Thursday, August 11, 2016

Hillary's Neoliberals



Many elections redefine political parties.
By Victor Davis Hanson

The rise of George McGovern's hard-left agenda in 1972, followed later in the decade by Jimmy Carter's evangelical liberalism, drove centrist Democrats into the arms of Richard Nixon and later Ronald Reagan.
These so-called neoconservatives ("new conservatives") grew tired of liberals' perceived laxity about fighting the Cold War. In foreign policy, the neoconservatives were best known for supporting idealistic nation-building abroad. They distrusted the rise of what would become political correctness and ever more government. They worried about violent crime and higher taxes. So decades ago, these Democrats joined the Republican Party.
Since the 1980s, the neoconservatives have made up the elite of their newly adopted party -- despite their unease with the conservative orthodoxy of border enforcement, fierce resistance to gun control and opposition to abortion.
Now, a few neoconservatives are reinventing themselves again and returning to the Democrats to support Hillary Clinton. We could call them "neoliberals."
They believe that socialist Bernie Sanders made the hard-left Clinton seem like an acceptable centrist. As neoliberals, they hope that beneath her opportunistic embrace of Obamism, Clinton still could recalibrate herself as more of a Democrat of the 1990s, a period when her husband, President Bill Clinton, championed balancing the budget while intervening abroad.

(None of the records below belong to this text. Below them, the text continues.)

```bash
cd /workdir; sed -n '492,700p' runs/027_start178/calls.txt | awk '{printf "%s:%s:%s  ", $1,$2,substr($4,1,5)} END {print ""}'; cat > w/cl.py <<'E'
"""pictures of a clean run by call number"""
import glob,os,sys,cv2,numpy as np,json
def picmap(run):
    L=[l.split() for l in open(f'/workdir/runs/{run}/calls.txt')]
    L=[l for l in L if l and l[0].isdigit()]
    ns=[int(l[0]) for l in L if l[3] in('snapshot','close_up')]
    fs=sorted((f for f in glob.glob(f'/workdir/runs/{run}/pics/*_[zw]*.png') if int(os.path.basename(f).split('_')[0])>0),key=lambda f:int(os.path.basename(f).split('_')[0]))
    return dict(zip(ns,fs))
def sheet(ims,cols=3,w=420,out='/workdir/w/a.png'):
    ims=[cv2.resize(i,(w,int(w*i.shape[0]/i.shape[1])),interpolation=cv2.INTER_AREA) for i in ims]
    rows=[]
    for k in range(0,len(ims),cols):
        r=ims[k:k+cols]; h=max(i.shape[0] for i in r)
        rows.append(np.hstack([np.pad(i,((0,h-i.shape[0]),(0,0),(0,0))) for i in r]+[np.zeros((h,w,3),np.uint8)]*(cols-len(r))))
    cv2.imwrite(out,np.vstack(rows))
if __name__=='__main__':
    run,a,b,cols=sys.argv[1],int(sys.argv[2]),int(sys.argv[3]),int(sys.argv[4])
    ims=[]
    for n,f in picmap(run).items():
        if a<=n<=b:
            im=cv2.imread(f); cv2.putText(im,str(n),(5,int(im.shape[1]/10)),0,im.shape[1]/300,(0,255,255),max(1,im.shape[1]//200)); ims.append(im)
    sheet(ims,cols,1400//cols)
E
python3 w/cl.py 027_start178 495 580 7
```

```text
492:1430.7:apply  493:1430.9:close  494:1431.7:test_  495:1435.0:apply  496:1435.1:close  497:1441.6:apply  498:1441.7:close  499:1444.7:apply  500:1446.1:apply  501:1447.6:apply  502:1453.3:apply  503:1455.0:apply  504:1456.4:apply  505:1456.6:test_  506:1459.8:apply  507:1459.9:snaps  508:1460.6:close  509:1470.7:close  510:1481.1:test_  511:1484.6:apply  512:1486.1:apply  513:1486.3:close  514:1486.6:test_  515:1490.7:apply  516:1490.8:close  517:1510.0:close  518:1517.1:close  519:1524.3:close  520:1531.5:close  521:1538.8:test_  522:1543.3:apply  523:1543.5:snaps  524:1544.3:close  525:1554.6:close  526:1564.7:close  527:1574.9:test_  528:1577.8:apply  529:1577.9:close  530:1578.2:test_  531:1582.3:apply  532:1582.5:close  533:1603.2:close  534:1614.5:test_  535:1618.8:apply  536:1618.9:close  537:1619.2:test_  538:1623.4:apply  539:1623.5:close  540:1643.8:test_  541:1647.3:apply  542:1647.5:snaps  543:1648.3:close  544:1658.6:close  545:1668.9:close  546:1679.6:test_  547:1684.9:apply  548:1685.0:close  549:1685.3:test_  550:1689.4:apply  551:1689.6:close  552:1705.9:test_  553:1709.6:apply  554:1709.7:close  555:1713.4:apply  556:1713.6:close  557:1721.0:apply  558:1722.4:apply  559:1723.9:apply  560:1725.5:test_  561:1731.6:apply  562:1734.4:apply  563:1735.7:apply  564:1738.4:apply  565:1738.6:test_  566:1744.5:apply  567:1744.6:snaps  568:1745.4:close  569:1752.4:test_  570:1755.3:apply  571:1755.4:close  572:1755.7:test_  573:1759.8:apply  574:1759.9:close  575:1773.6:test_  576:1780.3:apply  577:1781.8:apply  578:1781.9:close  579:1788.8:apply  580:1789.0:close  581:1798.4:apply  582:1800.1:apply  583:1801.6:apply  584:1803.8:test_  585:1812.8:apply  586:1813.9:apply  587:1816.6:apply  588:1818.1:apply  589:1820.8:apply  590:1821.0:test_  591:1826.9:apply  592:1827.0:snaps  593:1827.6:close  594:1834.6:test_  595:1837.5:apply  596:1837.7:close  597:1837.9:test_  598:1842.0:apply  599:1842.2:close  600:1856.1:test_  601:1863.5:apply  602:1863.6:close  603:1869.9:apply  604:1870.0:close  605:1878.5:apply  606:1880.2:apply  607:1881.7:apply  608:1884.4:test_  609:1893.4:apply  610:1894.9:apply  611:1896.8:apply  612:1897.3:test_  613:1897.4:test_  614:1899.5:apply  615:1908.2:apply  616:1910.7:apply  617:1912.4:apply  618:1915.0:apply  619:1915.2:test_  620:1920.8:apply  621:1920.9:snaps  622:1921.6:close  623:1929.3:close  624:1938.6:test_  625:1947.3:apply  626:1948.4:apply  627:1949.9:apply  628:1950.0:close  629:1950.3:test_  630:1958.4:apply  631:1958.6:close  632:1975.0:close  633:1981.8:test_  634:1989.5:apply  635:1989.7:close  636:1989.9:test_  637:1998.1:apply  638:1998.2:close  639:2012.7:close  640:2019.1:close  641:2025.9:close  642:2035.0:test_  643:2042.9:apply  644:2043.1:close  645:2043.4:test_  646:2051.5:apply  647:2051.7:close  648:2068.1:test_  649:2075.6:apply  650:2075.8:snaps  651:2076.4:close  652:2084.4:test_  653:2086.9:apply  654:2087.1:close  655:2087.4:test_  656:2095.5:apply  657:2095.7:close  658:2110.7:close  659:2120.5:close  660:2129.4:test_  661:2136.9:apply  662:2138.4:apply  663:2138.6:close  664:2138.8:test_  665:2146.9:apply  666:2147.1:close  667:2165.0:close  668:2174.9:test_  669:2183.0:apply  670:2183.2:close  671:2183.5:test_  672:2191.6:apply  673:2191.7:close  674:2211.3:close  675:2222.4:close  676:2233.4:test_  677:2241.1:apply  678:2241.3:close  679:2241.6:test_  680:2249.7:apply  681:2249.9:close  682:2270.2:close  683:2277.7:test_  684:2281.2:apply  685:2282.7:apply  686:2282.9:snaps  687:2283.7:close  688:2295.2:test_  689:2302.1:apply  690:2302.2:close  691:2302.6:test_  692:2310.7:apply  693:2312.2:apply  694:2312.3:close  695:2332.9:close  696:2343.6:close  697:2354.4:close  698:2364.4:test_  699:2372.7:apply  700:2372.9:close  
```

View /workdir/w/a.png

Neoliberals -- along with some members of the conservative establishment -- consider Republican Party nominee Donald Trump to be toxic. Many of them are supporting Clinton because they do not like Trump's idea of building a wall on the Mexican border to stop illegal immigration. Nor do they appreciate Trump's slogans about "putting America first" when negotiating trade deals, conducting alliances and avoiding optional foreign interventions. They hate Trump's crude, take-no-prisoners invective more than Hillary's polished and refined lying.

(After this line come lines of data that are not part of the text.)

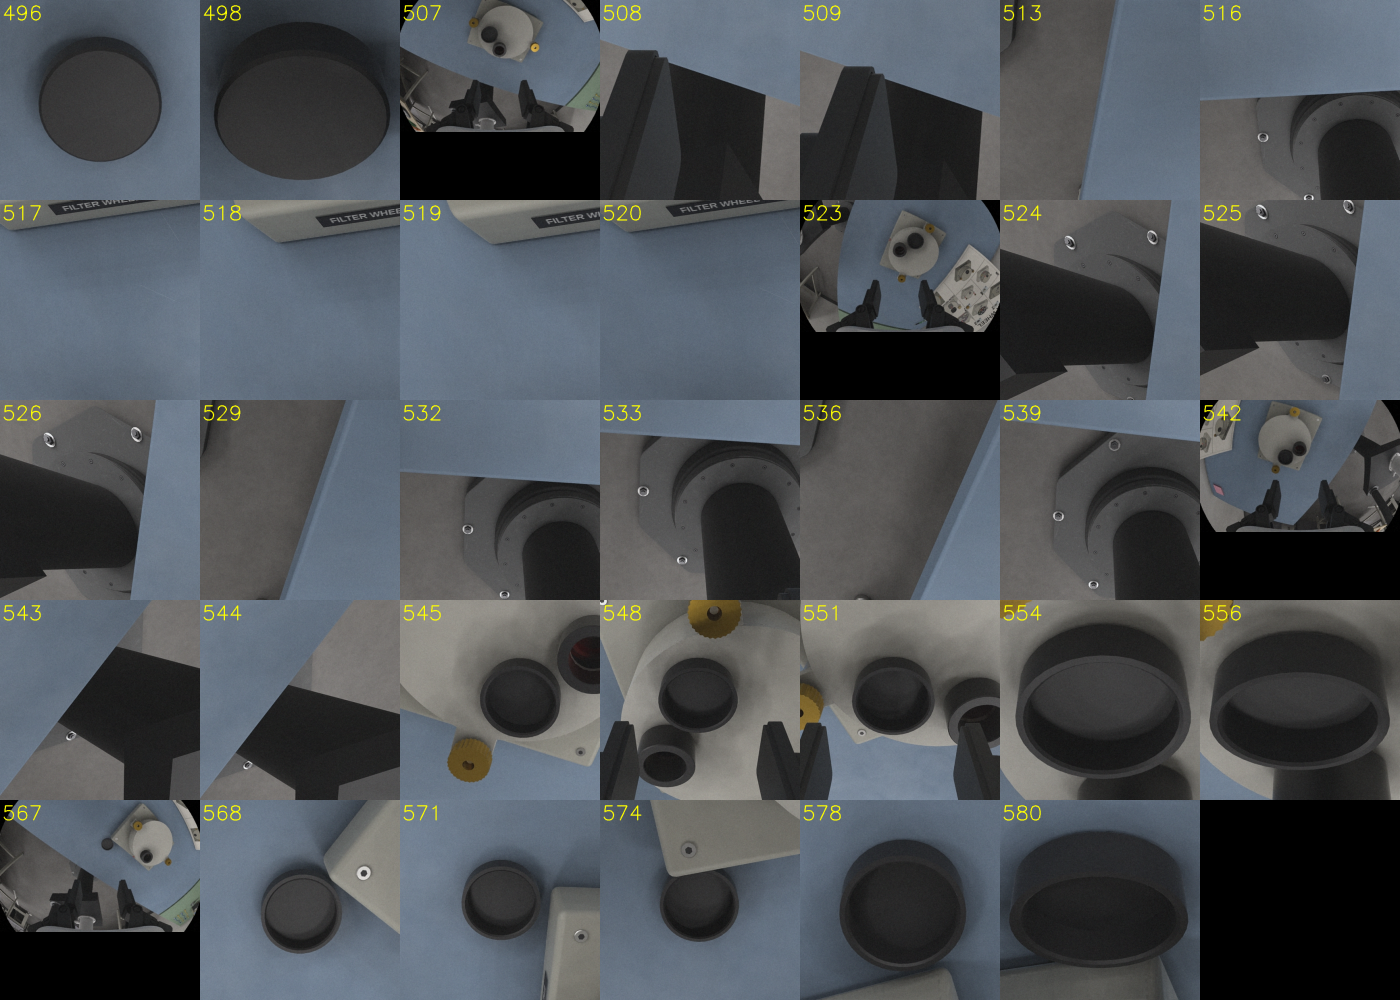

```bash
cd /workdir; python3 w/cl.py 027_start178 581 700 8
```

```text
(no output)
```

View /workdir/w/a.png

The 2016 neoliberals were never very culturally conservative. So they are certainly not bothered by Clinton's pro-choice advocacy. They do not mind her promotion of gun control, and they are open to global warming agendas and soft multiculturalism. They see Clinton as preferable to Trump and his unapologetic nationalism. Many of the neoliberal converts supported the Obama-Clinton intervention in Libya and oppose Trump's get-tough trade stance on China.
Neoliberals also find themselves more in the same class -- defined by income, education and cultural tastes -- with Clinton's elite Democrats than with Trump's new army of lower-middle-class cultural and economic populists.

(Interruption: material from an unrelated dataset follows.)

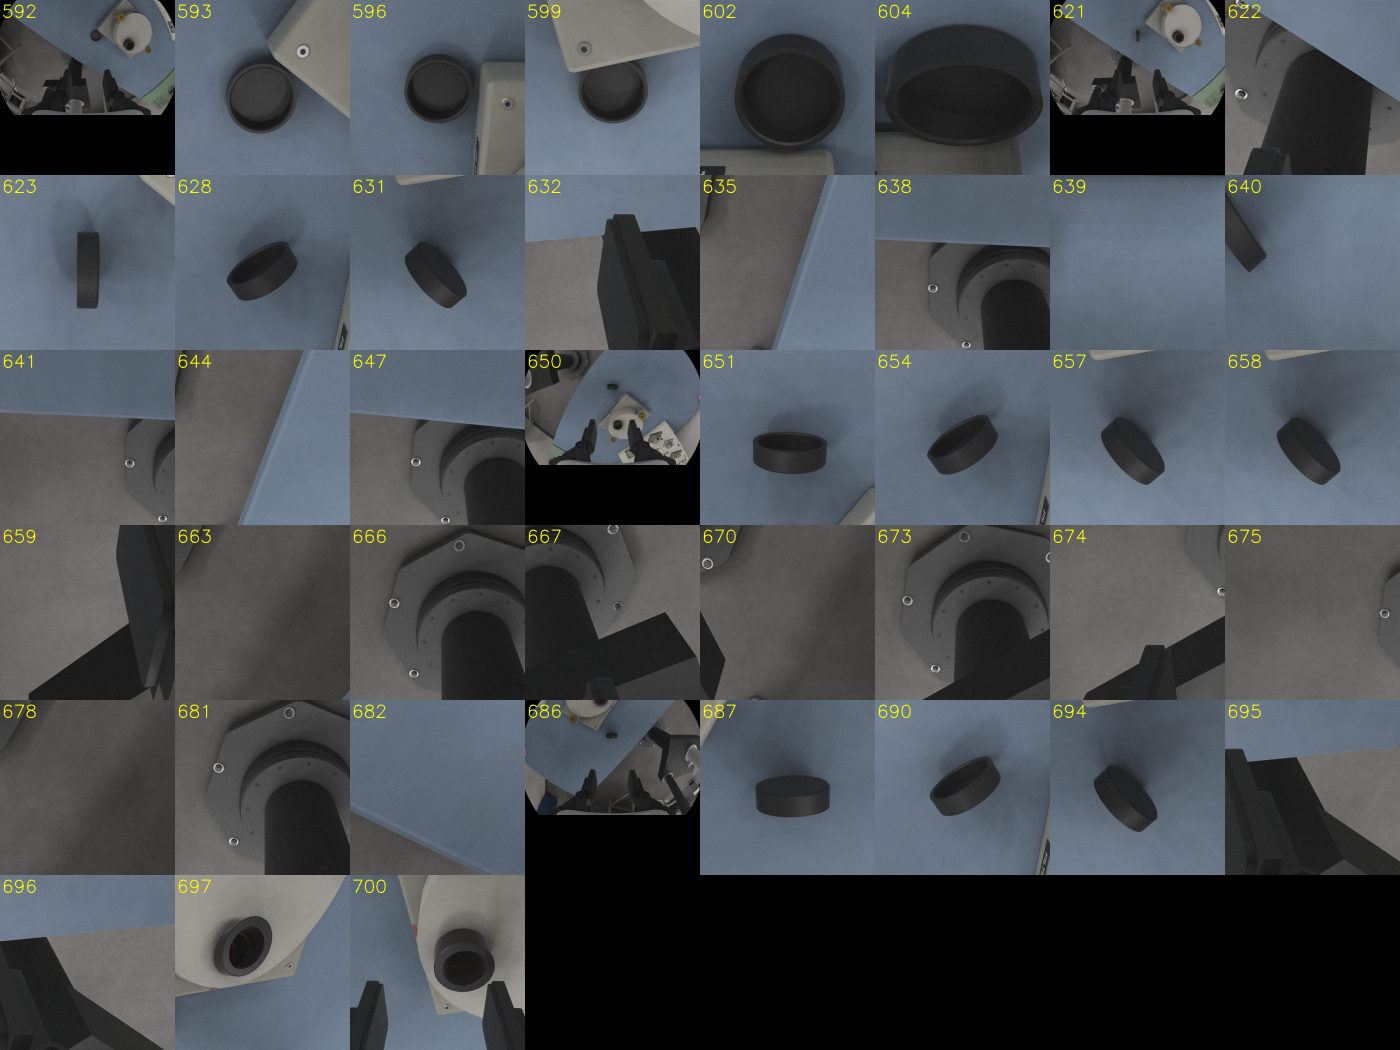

Neoliberals get along well with the small elite class that fuels the Clinton machine -- similarly wealthy, well-educated grandees on Wall Street and in Silicon Valley, along with those in big media, academia, the arts and the top echelons of state and federal bureaucracies.
Democrats no longer win over the middle classes, who lack the culture of the elite and the romance of the distant and subsidized poor. NASCAR and the NRA are anathemas to Democrats and were never popular with neoconservatives either.
Will the old neoconservatives/new neoliberals who support Clinton instead of Trump ever come back to the Republican Party after the election?
It depends on three unknowns.
If Trump loses big, the neoliberals will remind Republican Trumpers that they had warned them about their populist folly. The neolibs will seek to expunge populists and to rebuild a defeated Republican Party in their own image as an improved version of the conservative establishment represented by the likes of Mitt Romney and Jeb Bush.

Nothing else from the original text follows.